By using leverage, the investor can amplify his trade by a ratio of 2, 3, 5, 10, 25, or even up to 100. This will be written as 1:2, 1:3, 1:5, 1:10, or 1:25, and so on. This is leverage, the ratio by how much investment can be increased. The margin, on the other hand, is the amount of capital needed for opening a trade. For example, a trade with 1:25 leverage means that with $100, an investor can trade for $2,500, and the margin needed to open this position is $100.
Once traders or investors close a position, they return the borrowed money to the broker and keep the profits. This may sound very appealing to traders and investors since there is an immense potential for profit gains. However, the downside is that when losses occur, they magnify as well.

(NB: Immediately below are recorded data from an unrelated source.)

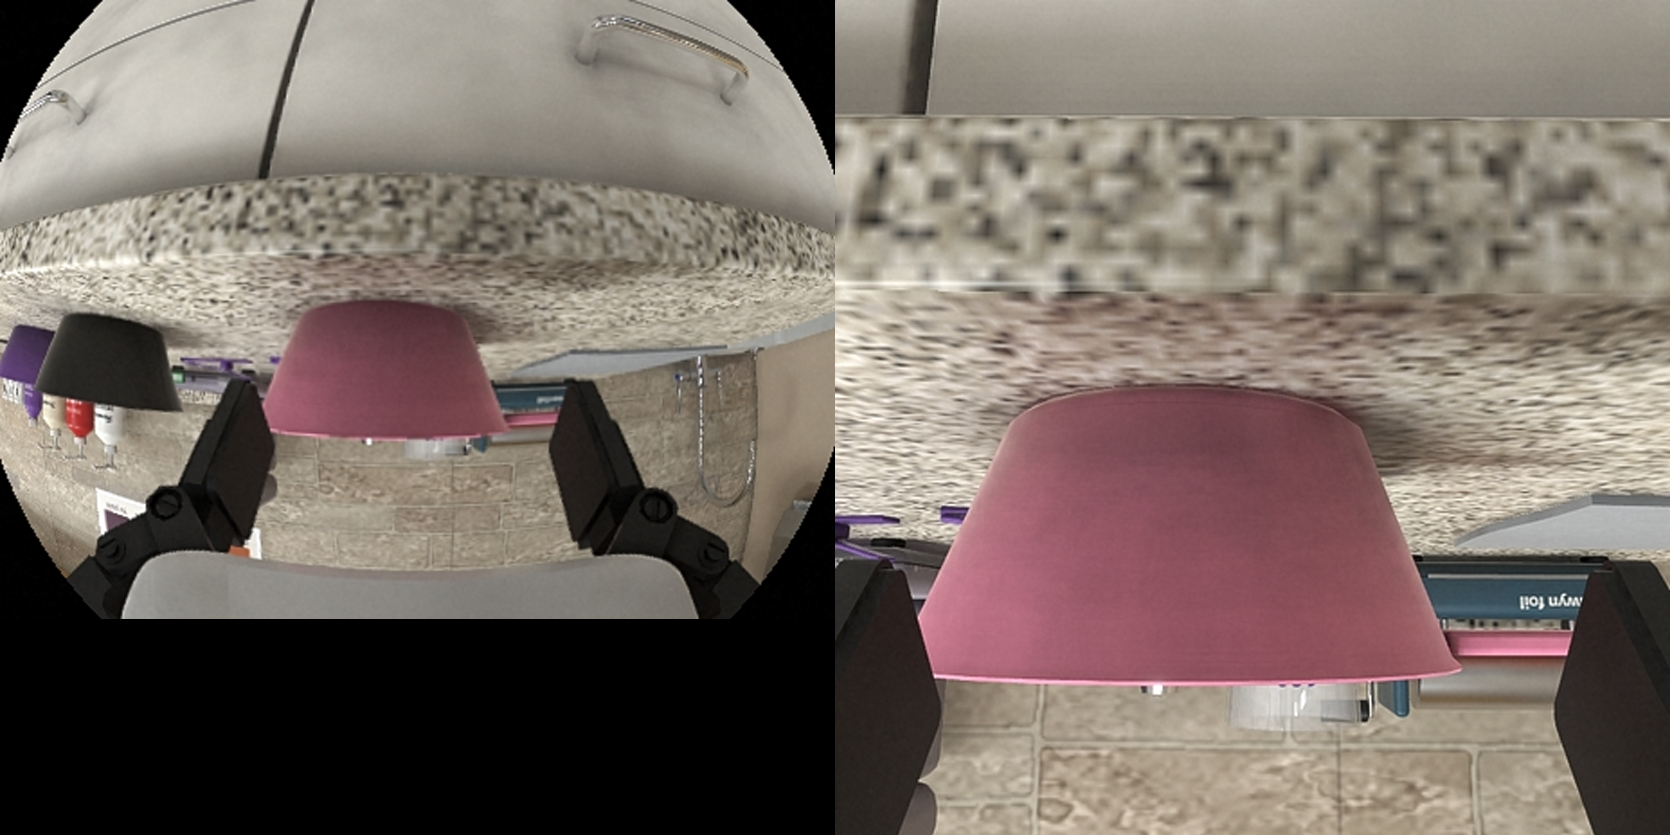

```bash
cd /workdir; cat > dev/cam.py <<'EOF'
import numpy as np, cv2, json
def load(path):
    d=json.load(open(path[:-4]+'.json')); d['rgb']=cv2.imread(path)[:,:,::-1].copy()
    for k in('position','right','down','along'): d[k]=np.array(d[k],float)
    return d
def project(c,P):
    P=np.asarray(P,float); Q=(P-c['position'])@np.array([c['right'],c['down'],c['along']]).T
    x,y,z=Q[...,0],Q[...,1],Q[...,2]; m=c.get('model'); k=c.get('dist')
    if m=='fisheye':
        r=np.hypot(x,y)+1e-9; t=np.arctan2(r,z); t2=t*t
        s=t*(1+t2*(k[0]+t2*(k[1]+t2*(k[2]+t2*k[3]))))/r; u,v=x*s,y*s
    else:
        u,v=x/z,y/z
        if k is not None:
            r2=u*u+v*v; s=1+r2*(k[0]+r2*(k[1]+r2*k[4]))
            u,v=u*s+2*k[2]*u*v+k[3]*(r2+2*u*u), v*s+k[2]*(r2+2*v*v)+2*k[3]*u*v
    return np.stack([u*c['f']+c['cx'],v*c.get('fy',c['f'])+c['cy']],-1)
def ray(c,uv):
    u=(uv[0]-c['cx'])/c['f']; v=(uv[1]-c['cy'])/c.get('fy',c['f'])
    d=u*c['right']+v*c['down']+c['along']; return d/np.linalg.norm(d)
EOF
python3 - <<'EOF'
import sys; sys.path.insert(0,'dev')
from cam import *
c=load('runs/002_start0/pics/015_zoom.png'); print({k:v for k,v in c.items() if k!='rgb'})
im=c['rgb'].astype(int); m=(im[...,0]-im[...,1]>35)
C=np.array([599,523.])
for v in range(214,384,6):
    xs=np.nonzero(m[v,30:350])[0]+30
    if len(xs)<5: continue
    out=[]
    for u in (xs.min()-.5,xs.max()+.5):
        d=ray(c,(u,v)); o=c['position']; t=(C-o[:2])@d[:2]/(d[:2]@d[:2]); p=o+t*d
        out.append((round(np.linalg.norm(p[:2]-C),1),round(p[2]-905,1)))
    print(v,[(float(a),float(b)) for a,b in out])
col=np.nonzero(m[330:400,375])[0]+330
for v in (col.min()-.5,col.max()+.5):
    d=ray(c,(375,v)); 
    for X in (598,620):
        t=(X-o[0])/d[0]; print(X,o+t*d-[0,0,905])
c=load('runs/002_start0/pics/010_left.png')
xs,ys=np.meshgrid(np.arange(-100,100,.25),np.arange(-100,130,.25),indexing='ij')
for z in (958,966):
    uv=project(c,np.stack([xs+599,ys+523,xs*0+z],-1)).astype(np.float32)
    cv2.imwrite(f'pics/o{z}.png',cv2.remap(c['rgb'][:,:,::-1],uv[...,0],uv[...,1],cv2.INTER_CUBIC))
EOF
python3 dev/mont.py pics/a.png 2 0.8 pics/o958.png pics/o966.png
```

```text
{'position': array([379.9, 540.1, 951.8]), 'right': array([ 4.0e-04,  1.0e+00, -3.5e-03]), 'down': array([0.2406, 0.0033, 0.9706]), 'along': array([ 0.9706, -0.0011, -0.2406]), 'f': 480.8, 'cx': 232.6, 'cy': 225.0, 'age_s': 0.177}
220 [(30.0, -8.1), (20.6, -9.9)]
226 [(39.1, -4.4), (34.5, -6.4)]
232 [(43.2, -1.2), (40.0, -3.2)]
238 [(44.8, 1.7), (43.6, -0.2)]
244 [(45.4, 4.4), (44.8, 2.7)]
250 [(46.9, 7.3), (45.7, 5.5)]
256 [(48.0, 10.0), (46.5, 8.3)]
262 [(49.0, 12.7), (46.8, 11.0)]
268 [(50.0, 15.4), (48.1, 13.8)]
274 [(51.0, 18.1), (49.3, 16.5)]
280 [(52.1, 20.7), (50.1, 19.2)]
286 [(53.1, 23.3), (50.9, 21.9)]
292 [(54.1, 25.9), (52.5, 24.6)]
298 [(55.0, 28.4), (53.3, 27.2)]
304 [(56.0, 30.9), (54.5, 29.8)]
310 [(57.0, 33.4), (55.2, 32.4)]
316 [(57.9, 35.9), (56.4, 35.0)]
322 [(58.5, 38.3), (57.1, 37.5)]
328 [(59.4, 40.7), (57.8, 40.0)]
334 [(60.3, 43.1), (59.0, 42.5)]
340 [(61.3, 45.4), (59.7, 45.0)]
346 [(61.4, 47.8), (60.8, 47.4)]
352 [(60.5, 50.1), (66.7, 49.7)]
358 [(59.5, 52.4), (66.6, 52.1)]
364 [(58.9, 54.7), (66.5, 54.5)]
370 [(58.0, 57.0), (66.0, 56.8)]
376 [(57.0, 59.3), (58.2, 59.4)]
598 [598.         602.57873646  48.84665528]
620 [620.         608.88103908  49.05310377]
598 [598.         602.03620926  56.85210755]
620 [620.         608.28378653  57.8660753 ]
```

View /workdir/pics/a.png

When traders or investors use an amount of leverage, it is crucial to be aware of the risks involved when trading with higher leverage. A margin or capital can be wiped out quickly when a leveraged trade is too high. Especially novices in the crypto space should use leverage prudently and not use all available leverage. Experienced traders can and will wait for the right moment before they use leverage. They wait until advantages are as much as possible on their side.
How does leverage trading work?
Leverage trading works by borrowing money from a broker, which can be an exchange, but it doesn’t have to be. This is most likely used as a trading strategy by advanced traders when trading short-term price movements. However, trading these price movements is largely dependent on the timeframes set by the traders which can be even up to a month! For longer-term investments, buying and holding assets is a more appropriate strategy.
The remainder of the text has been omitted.